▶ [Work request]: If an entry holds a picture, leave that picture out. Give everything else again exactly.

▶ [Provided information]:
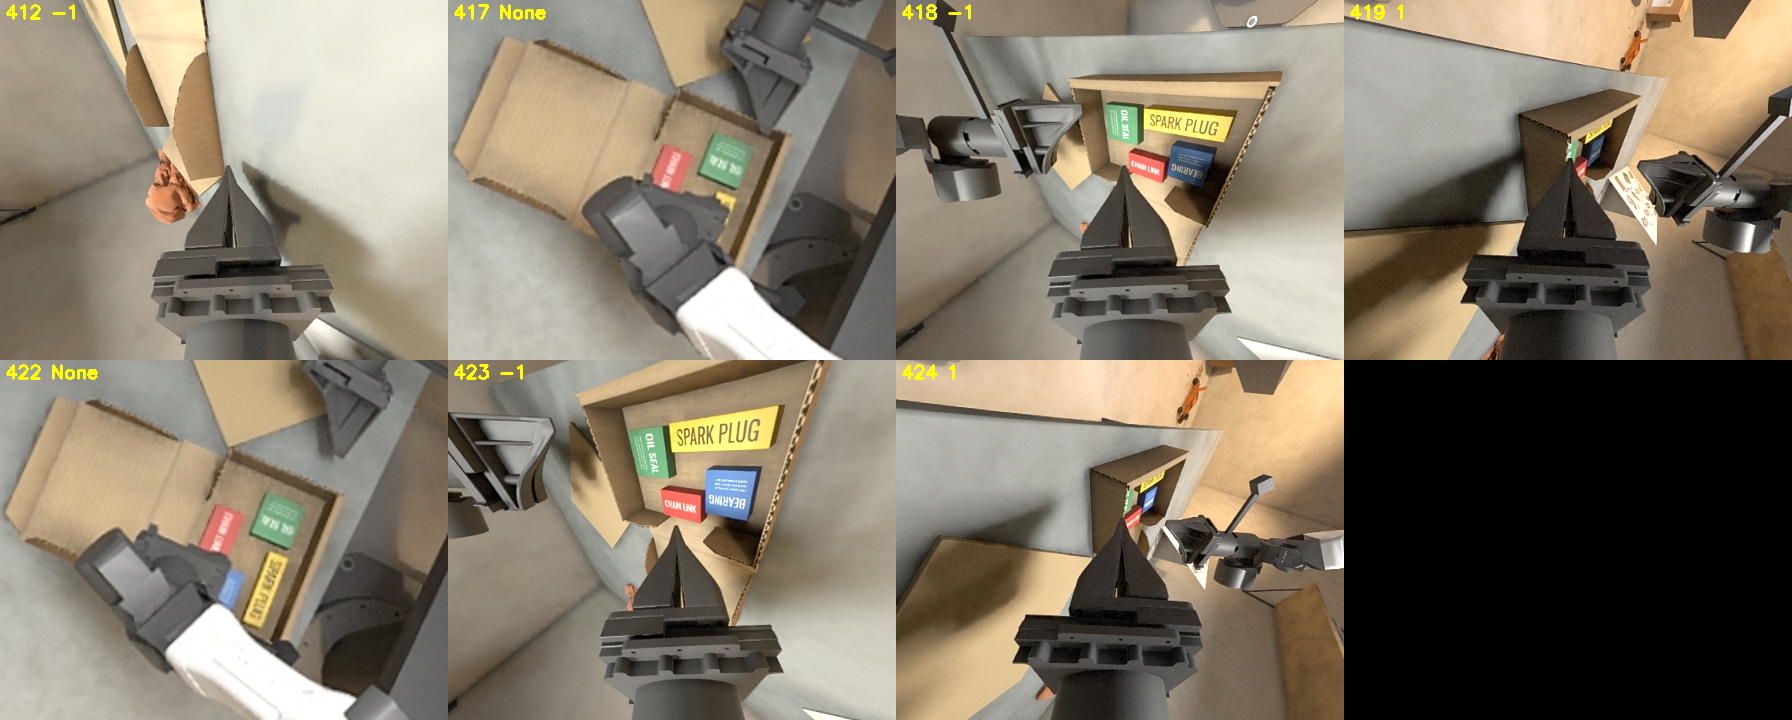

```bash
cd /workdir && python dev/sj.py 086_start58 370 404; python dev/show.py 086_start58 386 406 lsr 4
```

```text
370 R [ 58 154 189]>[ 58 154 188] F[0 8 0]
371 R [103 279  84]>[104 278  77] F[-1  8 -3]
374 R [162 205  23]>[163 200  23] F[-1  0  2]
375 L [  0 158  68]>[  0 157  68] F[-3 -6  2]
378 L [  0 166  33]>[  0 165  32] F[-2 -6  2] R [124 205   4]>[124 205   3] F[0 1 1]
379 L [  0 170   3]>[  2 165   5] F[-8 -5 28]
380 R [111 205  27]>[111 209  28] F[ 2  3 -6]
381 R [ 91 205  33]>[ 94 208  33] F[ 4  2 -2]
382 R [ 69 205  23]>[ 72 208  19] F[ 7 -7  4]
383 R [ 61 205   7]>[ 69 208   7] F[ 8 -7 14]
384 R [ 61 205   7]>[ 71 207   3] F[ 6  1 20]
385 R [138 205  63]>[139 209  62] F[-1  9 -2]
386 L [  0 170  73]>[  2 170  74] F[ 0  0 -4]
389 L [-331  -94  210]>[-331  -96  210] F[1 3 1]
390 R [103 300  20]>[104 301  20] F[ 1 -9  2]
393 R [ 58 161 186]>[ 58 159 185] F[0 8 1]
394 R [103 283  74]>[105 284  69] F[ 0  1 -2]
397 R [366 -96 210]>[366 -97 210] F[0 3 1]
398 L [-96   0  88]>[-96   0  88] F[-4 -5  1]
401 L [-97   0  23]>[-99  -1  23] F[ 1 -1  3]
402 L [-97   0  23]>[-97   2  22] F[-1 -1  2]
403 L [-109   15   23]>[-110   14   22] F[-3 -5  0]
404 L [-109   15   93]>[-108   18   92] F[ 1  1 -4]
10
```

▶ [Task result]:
```bash
cd /workdir && python dev/sj.py 086_start58 370 404; python dev/show.py 086_start58 386 406 lsr 4
```

```text
370 R [ 58 154 189]>[ 58 154 188] F[0 8 0]
371 R [103 279  84]>[104 278  77] F[-1  8 -3]
374 R [162 205  23]>[163 200  23] F[-1  0  2]
375 L [  0 158  68]>[  0 157  68] F[-3 -6  2]
378 L [  0 166  33]>[  0 165  32] F[-2 -6  2] R [124 205   4]>[124 205   3] F[0 1 1]
379 L [  0 170   3]>[  2 165   5] F[-8 -5 28]
380 R [111 205  27]>[111 209  28] F[ 2  3 -6]
381 R [ 91 205  33]>[ 94 208  33] F[ 4  2 -2]
382 R [ 69 205  23]>[ 72 208  19] F[ 7 -7  4]
383 R [ 61 205   7]>[ 69 208   7] F[ 8 -7 14]
384 R [ 61 205   7]>[ 71 207   3] F[ 6  1 20]
385 R [138 205  63]>[139 209  62] F[-1  9 -2]
386 L [  0 170  73]>[  2 170  74] F[ 0  0 -4]
389 L [-331  -94  210]>[-331  -96  210] F[1 3 1]
390 R [103 300  20]>[104 301  20] F[ 1 -9  2]
393 R [ 58 161 186]>[ 58 159 185] F[0 8 1]
394 R [103 283  74]>[105 284  69] F[ 0  1 -2]
397 R [366 -96 210]>[366 -97 210] F[0 3 1]
398 L [-96   0  88]>[-96   0  88] F[-4 -5  1]
401 L [-97   0  23]>[-99  -1  23] F[ 1 -1  3]
402 L [-97   0  23]>[-97   2  22] F[-1 -1  2]
403 L [-109   15   23]>[-110   14   22] F[-3 -5  0]
404 L [-109   15   93]>[-108   18   92] F[ 1  1 -4]
10
```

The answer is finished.